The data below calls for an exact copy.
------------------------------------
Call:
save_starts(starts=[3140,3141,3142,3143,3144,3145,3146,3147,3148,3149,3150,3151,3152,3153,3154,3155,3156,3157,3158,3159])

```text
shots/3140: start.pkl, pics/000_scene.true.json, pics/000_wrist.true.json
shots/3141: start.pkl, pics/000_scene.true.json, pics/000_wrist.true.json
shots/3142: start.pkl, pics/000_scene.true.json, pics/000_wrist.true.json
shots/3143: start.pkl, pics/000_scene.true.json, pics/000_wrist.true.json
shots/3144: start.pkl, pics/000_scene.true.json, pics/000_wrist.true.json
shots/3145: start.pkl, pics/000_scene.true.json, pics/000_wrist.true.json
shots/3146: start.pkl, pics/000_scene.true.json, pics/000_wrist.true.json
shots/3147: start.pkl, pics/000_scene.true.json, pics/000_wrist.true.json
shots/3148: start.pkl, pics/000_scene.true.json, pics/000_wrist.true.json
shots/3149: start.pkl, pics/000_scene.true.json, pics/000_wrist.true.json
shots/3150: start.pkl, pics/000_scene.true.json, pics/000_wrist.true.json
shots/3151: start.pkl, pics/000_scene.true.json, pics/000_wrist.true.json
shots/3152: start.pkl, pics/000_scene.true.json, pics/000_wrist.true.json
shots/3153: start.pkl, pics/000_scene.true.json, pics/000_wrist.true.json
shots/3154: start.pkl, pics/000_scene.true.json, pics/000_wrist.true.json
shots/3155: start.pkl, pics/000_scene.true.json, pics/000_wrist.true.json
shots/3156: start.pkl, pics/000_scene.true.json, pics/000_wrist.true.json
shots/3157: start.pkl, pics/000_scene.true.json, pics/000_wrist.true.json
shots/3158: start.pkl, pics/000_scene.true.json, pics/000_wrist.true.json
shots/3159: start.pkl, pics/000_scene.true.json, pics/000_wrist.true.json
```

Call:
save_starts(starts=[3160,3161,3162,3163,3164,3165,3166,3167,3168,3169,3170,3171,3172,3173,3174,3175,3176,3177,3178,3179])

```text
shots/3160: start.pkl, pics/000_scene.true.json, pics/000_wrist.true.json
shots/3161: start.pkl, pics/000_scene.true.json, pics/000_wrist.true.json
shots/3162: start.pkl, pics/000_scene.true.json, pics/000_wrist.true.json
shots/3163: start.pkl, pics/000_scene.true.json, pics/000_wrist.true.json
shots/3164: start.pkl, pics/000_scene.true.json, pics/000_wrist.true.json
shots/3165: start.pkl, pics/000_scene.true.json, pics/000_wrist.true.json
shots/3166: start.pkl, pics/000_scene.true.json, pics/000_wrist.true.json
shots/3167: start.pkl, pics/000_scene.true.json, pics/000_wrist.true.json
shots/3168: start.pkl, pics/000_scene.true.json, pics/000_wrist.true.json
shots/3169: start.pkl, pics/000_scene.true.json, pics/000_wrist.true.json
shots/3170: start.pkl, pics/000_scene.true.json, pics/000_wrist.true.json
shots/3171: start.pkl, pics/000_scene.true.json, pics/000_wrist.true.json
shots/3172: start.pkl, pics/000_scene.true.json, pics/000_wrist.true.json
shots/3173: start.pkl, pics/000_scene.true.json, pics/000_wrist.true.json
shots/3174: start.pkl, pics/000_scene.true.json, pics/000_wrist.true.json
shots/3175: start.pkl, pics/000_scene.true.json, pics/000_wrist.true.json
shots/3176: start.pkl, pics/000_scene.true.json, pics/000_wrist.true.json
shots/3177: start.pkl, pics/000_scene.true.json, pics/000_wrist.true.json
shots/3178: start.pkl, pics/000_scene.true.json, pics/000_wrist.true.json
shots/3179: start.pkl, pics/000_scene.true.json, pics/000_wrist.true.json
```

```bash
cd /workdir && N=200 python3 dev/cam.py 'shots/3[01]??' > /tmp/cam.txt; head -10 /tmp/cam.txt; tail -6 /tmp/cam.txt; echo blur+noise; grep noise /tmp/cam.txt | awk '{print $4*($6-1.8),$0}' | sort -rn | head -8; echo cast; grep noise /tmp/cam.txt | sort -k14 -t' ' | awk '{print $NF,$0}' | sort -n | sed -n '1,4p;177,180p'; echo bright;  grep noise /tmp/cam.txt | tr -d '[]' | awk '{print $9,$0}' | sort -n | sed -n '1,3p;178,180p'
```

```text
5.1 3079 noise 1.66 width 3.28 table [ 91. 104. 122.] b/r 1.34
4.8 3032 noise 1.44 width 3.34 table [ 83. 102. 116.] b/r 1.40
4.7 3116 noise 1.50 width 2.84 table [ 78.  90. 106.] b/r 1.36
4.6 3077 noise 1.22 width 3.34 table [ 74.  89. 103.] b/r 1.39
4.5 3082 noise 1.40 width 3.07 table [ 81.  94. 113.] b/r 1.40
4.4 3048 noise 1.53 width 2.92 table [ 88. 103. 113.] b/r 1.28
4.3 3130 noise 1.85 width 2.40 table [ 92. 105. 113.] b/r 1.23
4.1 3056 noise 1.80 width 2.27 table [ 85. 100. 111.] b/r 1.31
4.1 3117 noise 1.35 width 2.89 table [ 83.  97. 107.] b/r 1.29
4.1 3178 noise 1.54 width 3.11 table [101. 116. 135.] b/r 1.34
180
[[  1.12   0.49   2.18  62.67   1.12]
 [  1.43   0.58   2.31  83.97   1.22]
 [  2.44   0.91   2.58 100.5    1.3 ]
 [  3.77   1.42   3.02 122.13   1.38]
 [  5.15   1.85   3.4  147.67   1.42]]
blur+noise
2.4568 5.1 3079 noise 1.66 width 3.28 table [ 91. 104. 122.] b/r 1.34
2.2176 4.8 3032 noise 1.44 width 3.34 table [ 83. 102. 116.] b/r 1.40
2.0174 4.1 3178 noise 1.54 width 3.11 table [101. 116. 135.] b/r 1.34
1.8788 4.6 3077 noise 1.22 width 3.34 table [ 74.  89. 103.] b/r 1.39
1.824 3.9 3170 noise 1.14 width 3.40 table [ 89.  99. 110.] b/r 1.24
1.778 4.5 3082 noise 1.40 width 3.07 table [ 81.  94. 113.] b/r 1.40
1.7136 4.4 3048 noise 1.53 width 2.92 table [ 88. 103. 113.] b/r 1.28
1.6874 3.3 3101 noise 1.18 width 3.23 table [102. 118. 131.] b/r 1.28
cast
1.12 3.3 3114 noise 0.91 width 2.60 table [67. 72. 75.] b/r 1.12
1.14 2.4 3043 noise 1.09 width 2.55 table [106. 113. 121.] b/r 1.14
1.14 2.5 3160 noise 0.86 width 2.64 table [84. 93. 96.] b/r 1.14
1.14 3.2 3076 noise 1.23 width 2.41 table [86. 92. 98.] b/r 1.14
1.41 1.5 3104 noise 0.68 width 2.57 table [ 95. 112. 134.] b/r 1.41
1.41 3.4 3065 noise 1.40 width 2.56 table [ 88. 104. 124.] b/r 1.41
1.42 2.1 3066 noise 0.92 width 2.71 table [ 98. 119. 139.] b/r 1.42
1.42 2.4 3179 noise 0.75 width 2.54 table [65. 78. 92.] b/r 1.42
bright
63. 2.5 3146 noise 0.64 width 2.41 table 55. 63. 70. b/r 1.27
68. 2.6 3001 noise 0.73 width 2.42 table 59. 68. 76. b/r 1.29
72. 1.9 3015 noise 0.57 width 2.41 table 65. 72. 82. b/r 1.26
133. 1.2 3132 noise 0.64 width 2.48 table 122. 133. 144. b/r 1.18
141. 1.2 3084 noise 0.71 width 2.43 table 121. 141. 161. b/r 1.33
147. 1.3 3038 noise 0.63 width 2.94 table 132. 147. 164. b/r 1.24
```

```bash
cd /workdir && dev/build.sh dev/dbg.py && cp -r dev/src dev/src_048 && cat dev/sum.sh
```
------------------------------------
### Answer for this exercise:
Call:
save_starts(starts=[3140,3141,3142,3143,3144,3145,3146,3147,3148,3149,3150,3151,3152,3153,3154,3155,3156,3157,3158,3159])

```text
shots/3140: start.pkl, pics/000_scene.true.json, pics/000_wrist.true.json
shots/3141: start.pkl, pics/000_scene.true.json, pics/000_wrist.true.json
shots/3142: start.pkl, pics/000_scene.true.json, pics/000_wrist.true.json
shots/3143: start.pkl, pics/000_scene.true.json, pics/000_wrist.true.json
shots/3144: start.pkl, pics/000_scene.true.json, pics/000_wrist.true.json
shots/3145: start.pkl, pics/000_scene.true.json, pics/000_wrist.true.json
shots/3146: start.pkl, pics/000_scene.true.json, pics/000_wrist.true.json
shots/3147: start.pkl, pics/000_scene.true.json, pics/000_wrist.true.json
shots/3148: start.pkl, pics/000_scene.true.json, pics/000_wrist.true.json
shots/3149: start.pkl, pics/000_scene.true.json, pics/000_wrist.true.json
shots/3150: start.pkl, pics/000_scene.true.json, pics/000_wrist.true.json
shots/3151: start.pkl, pics/000_scene.true.json, pics/000_wrist.true.json
shots/3152: start.pkl, pics/000_scene.true.json, pics/000_wrist.true.json
shots/3153: start.pkl, pics/000_scene.true.json, pics/000_wrist.true.json
shots/3154: start.pkl, pics/000_scene.true.json, pics/000_wrist.true.json
shots/3155: start.pkl, pics/000_scene.true.json, pics/000_wrist.true.json
shots/3156: start.pkl, pics/000_scene.true.json, pics/000_wrist.true.json
shots/3157: start.pkl, pics/000_scene.true.json, pics/000_wrist.true.json
shots/3158: start.pkl, pics/000_scene.true.json, pics/000_wrist.true.json
shots/3159: start.pkl, pics/000_scene.true.json, pics/000_wrist.true.json
```

Call:
save_starts(starts=[3160,3161,3162,3163,3164,3165,3166,3167,3168,3169,3170,3171,3172,3173,3174,3175,3176,3177,3178,3179])

```text
shots/3160: start.pkl, pics/000_scene.true.json, pics/000_wrist.true.json
shots/3161: start.pkl, pics/000_scene.true.json, pics/000_wrist.true.json
shots/3162: start.pkl, pics/000_scene.true.json, pics/000_wrist.true.json
shots/3163: start.pkl, pics/000_scene.true.json, pics/000_wrist.true.json
shots/3164: start.pkl, pics/000_scene.true.json, pics/000_wrist.true.json
shots/3165: start.pkl, pics/000_scene.true.json, pics/000_wrist.true.json
shots/3166: start.pkl, pics/000_scene.true.json, pics/000_wrist.true.json
shots/3167: start.pkl, pics/000_scene.true.json, pics/000_wrist.true.json
shots/3168: start.pkl, pics/000_scene.true.json, pics/000_wrist.true.json
shots/3169: start.pkl, pics/000_scene.true.json, pics/000_wrist.true.json
shots/3170: start.pkl, pics/000_scene.true.json, pics/000_wrist.true.json
shots/3171: start.pkl, pics/000_scene.true.json, pics/000_wrist.true.json
shots/3172: start.pkl, pics/000_scene.true.json, pics/000_wrist.true.json
shots/3173: start.pkl, pics/000_scene.true.json, pics/000_wrist.true.json
shots/3174: start.pkl, pics/000_scene.true.json, pics/000_wrist.true.json
shots/3175: start.pkl, pics/000_scene.true.json, pics/000_wrist.true.json
shots/3176: start.pkl, pics/000_scene.true.json, pics/000_wrist.true.json
shots/3177: start.pkl, pics/000_scene.true.json, pics/000_wrist.true.json
shots/3178: start.pkl, pics/000_scene.true.json, pics/000_wrist.true.json
shots/3179: start.pkl, pics/000_scene.true.json, pics/000_wrist.true.json
```

```bash
cd /workdir && N=200 python3 dev/cam.py 'shots/3[01]??' > /tmp/cam.txt; head -10 /tmp/cam.txt; tail -6 /tmp/cam.txt; echo blur+noise; grep noise /tmp/cam.txt | awk '{print $4*($6-1.8),$0}' | sort -rn | head -8; echo cast; grep noise /tmp/cam.txt | sort -k14 -t' ' | awk '{print $NF,$0}' | sort -n | sed -n '1,4p;177,180p'; echo bright;  grep noise /tmp/cam.txt | tr -d '[]' | awk '{print $9,$0}' | sort -n | sed -n '1,3p;178,180p'
```

```text
5.1 3079 noise 1.66 width 3.28 table [ 91. 104. 122.] b/r 1.34
4.8 3032 noise 1.44 width 3.34 table [ 83. 102. 116.] b/r 1.40
4.7 3116 noise 1.50 width 2.84 table [ 78.  90. 106.] b/r 1.36
4.6 3077 noise 1.22 width 3.34 table [ 74.  89. 103.] b/r 1.39
4.5 3082 noise 1.40 width 3.07 table [ 81.  94. 113.] b/r 1.40
4.4 3048 noise 1.53 width 2.92 table [ 88. 103. 113.] b/r 1.28
4.3 3130 noise 1.85 width 2.40 table [ 92. 105. 113.] b/r 1.23
4.1 3056 noise 1.80 width 2.27 table [ 85. 100. 111.] b/r 1.31
4.1 3117 noise 1.35 width 2.89 table [ 83.  97. 107.] b/r 1.29
4.1 3178 noise 1.54 width 3.11 table [101. 116. 135.] b/r 1.34
180
[[  1.12   0.49   2.18  62.67   1.12]
 [  1.43   0.58   2.31  83.97   1.22]
 [  2.44   0.91   2.58 100.5    1.3 ]
 [  3.77   1.42   3.02 122.13   1.38]
 [  5.15   1.85   3.4  147.67   1.42]]
blur+noise
2.4568 5.1 3079 noise 1.66 width 3.28 table [ 91. 104. 122.] b/r 1.34
2.2176 4.8 3032 noise 1.44 width 3.34 table [ 83. 102. 116.] b/r 1.40
2.0174 4.1 3178 noise 1.54 width 3.11 table [101. 116. 135.] b/r 1.34
1.8788 4.6 3077 noise 1.22 width 3.34 table [ 74.  89. 103.] b/r 1.39
1.824 3.9 3170 noise 1.14 width 3.40 table [ 89.  99. 110.] b/r 1.24
1.778 4.5 3082 noise 1.40 width 3.07 table [ 81.  94. 113.] b/r 1.40
1.7136 4.4 3048 noise 1.53 width 2.92 table [ 88. 103. 113.] b/r 1.28
1.6874 3.3 3101 noise 1.18 width 3.23 table [102. 118. 131.] b/r 1.28
cast
1.12 3.3 3114 noise 0.91 width 2.60 table [67. 72. 75.] b/r 1.12
1.14 2.4 3043 noise 1.09 width 2.55 table [106. 113. 121.] b/r 1.14
1.14 2.5 3160 noise 0.86 width 2.64 table [84. 93. 96.] b/r 1.14
1.14 3.2 3076 noise 1.23 width 2.41 table [86. 92. 98.] b/r 1.14
1.41 1.5 3104 noise 0.68 width 2.57 table [ 95. 112. 134.] b/r 1.41
1.41 3.4 3065 noise 1.40 width 2.56 table [ 88. 104. 124.] b/r 1.41
1.42 2.1 3066 noise 0.92 width 2.71 table [ 98. 119. 139.] b/r 1.42
1.42 2.4 3179 noise 0.75 width 2.54 table [65. 78. 92.] b/r 1.42
bright
63. 2.5 3146 noise 0.64 width 2.41 table 55. 63. 70. b/r 1.27
68. 2.6 3001 noise 0.73 width 2.42 table 59. 68. 76. b/r 1.29
72. 1.9 3015 noise 0.57 width 2.41 table 65. 72. 82. b/r 1.26
133. 1.2 3132 noise 0.64 width 2.48 table 122. 133. 144. b/r 1.18
141. 1.2 3084 noise 0.71 width 2.43 table 121. 141. 161. b/r 1.33
147. 1.3 3038 noise 0.63 width 2.94 table 132. 147. 164. b/r 1.24
```

```bash
cd /workdir && dev/build.sh dev/dbg.py && cp -r dev/src dev/src_048 && cat dev/sum.sh
```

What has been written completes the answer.